The other limitation is structural. Once the accumulation phase is running, accessing the corpus before vesting is difficult and expensive. After vesting, the corpus is irrevocably committed to the insurer. There is no changing the arrangement if circumstances change, no accessing capital for a medical emergency, and no restructuring if the fixed income feels inadequate against rising costs fifteen years into retirement.
Where Each Approach Falls Short When Used Alone
Pure market-linked investment plans in India without any guaranteed income element expose the retired investor to the sequence of returns risk. A significant market downturn in the first two or three years of retirement can permanently impair a corpus’s ability to fund a long retirement. The mathematics of early negative returns in retirement are genuinely unforgiving. A 30% portfolio decline in year two of retirement cannot be recovered the same way it would be during accumulation when contributions are still flowing in.
A pure deferred annuity without any market-linked component almost certainly produces a smaller corpus than equity could have built over the same period. More importantly, a fixed annuity income faces inflation across a 25 to 30-year retirement. An income that feels comfortable at 60 can feel genuinely stretched at 78 when the same expenses cost significantly more.
The Approach That Actually Holds Up
Most retirement structures that genuinely work across a full retirement period use both approaches together rather than treating them as alternatives.

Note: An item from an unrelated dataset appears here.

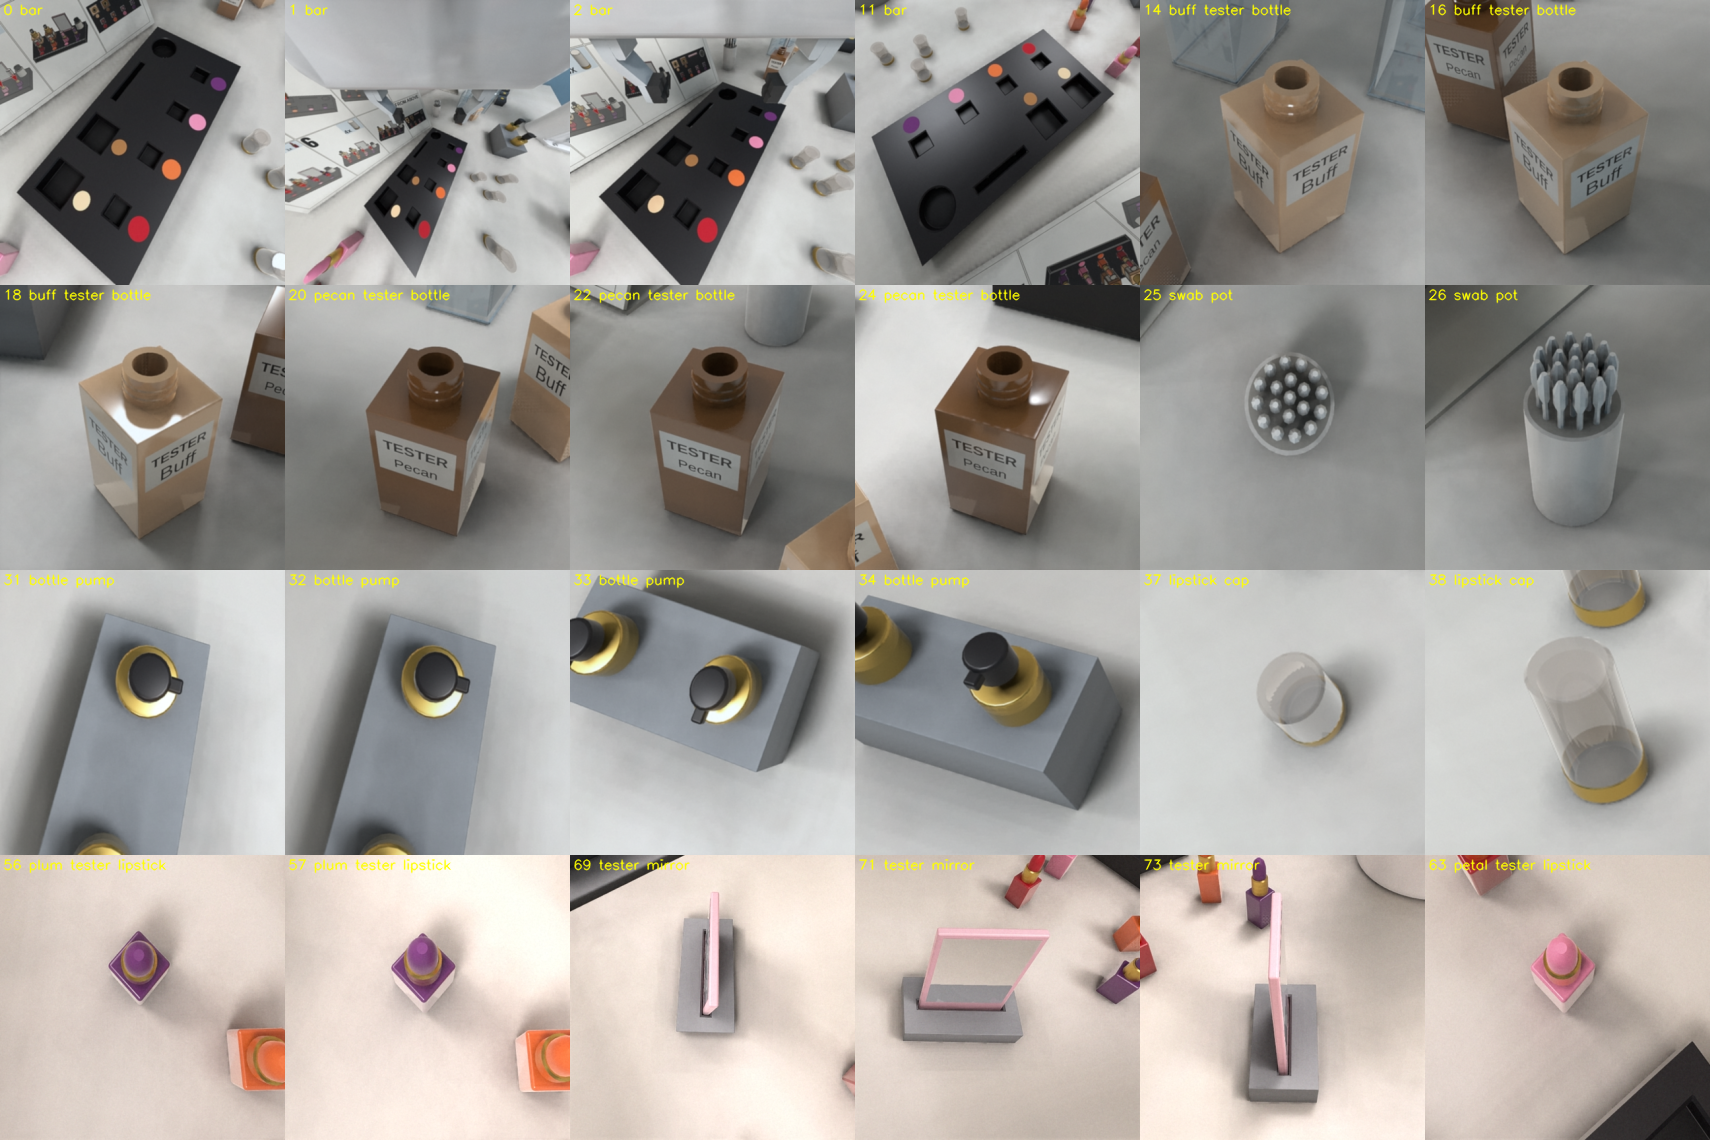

Investment plans in India handle the growth and accumulation. The equity component builds the corpus and provides both retirement income and residual wealth. A deferred annuity handles the income certainty floor. A portion of the accumulated corpus at retirement converts into a guaranteed monthly income covering essential expenses regardless of market conditions. The remaining corpus in managed instruments covers inflation, occasional large expenses, healthcare and the wealth that eventually passes to the next generation.
The split between guaranteed income and managed corpus depends on what monthly amount genuinely needs to be certain versus what can tolerate variability.